Kuffir: You have been looking at the land question, you have brought a new perspective (to the issue), could you tell us what do you think is the solution, recognizing that most of the Dalits have been denied the right to land?
Sivakami: India is an agricultural country, more than 70% people are involved in agriculture. Out of which more than 80% of Dalits are still in agriculture, as agricultural laborers. In the case of Tamil Nadu, take for example, 11% of the Dalits have only 7% of land, and the 7% is not irrigated, wet lands; it is all dry lands. Since there is no market for dry crops, they are not even able to cultivate that. So looking at the situation, on the one hand the government talks about poverty alleviation: (as part of) poverty alleviation most of the schemes are (centred around) distribution of rations, that is rice or wheat, and some freebies to the Dalits. Other than that, I don’t think they have any worthwhile scheme.
Therefore, all these years they have been running the PDS at the cost of probably 70,000 crores per year, maybe this year it will be more. In the name of the poor they procure paddy or wheat from the farmers at a low price, so neither the farmers benefit nor the Dalits, or the landless laborers. Therefore, land transfer will be an effective policy as far as poverty alleviation is concerned, and (will) also create an equitable society.
On this basis, because agriculture will be economically viable only if land is distributed to the poor, because they will directly engage themselves in agriculture (and) as a result you don’t have to pay wages. But now, this is the time to revise our land policy. Earlier, because land was the only property that the government could think of, now other industries have come, technology and many things have become properties, shares (and stocks) and all that. So land should not be treated as a property, it should be treated as a source of livelihood.

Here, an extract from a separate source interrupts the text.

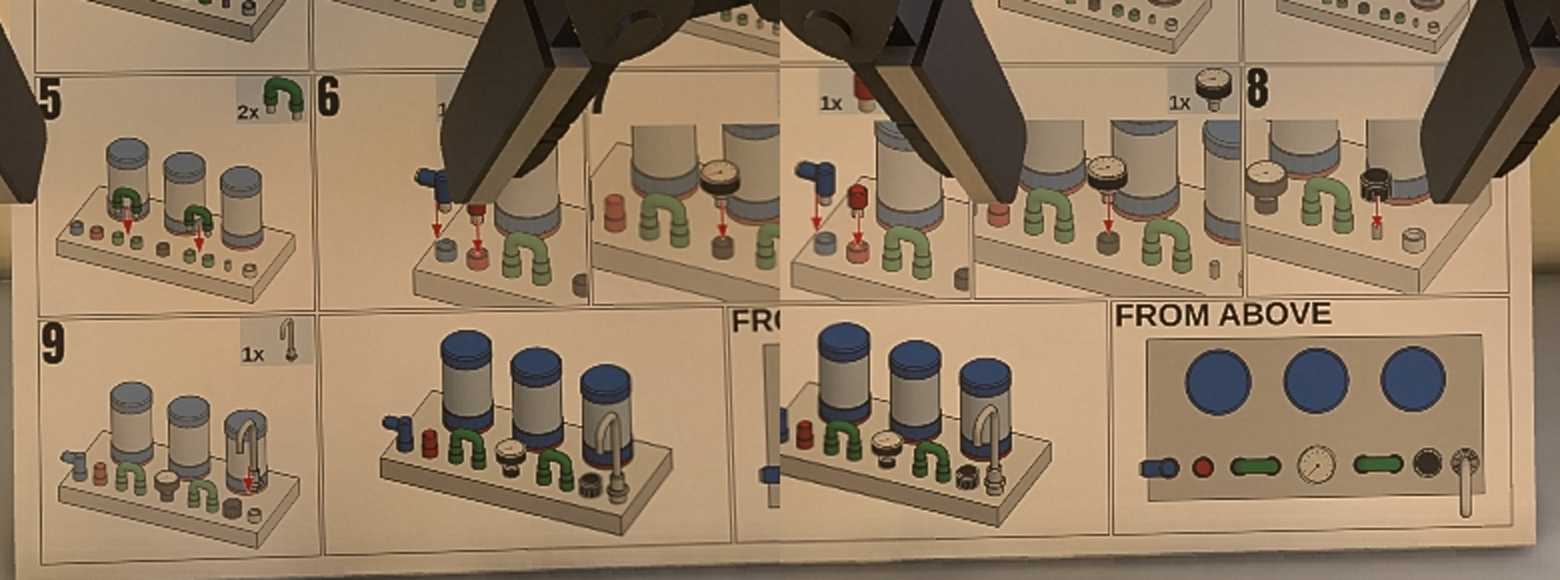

On this basis, we need to revise the existing laws. The land ceiling act, says that a family of five can have 15 standard acres. It varies from place to place depending on the nature of land. But was this 15 standard acres arrived at after a discussion? If a discussion had taken place, will the government be transparent enough to reveal that to us? Because, if the discussion had taken place, they would have discussed (there are) so many landless agricultural laborers, total agricultural production is this, and very few are controlling the land, therefore, how much is to be distributed? And they would have also discussed, what is the optimum size (of land) that a family can hold for agricultural purposes?
But in British India, I remember reading the Cambridge book on Indian economic history – in that they said, the British were trying to impose (a limit of) 5 acres for each family of five. But how (has) our government decided (on a limit of) 15 standard acres, that is 45 acres literally for a family of five? What will the others do? We really need to know, what discussion went on behind this Act.
Secondly, if there was no discussion (then), at least we should initiate discussion: what should be the optimal size now, in the present standard of prices and economic growth etc. And whether people who are engaged in government jobs earning more than a lakh or more than 2 lakhs a year should retain agriculture as their occupation if they are not fully dependent on it. And also they should review non-resident-indians those who have agricultural lands: whether it is worthwhile to leave the ownership with them. And also big companies, commercial ventures. They earn more income, they have no business to keep agricultural lands. Because most of the lands are held by companies, these companies earn profit in their businesses and equate (declare) losses in agriculture and evade income tax. By applying these norms, I am sure we will be able to get enough lands for distribution. Because the optimal size will accommodate normal agriculture, for fruit trees and other things they can relax the standards, but depending on the quality of land, the particular crop pattern. It is quite possible.
Kuffir: There is also the larger issue of social acceptance because membership in the community seems related to land ownership (in rural India).
Sivakami: Another thing is the agriculture lobby is too weak to bargain for anything for themselves. Because it is (held by) fewer people, if it is distributed to the landless laborers, it will be a bigger lobby.
Kuffir: They had tried to build a peasant-worker coalition through the ages but it has not succeeded anywhere. And the naxalite movement is also a struggle for land. You had, I remember, also referred to Dr. Ambedkar’s efforts to ensure some land distribution.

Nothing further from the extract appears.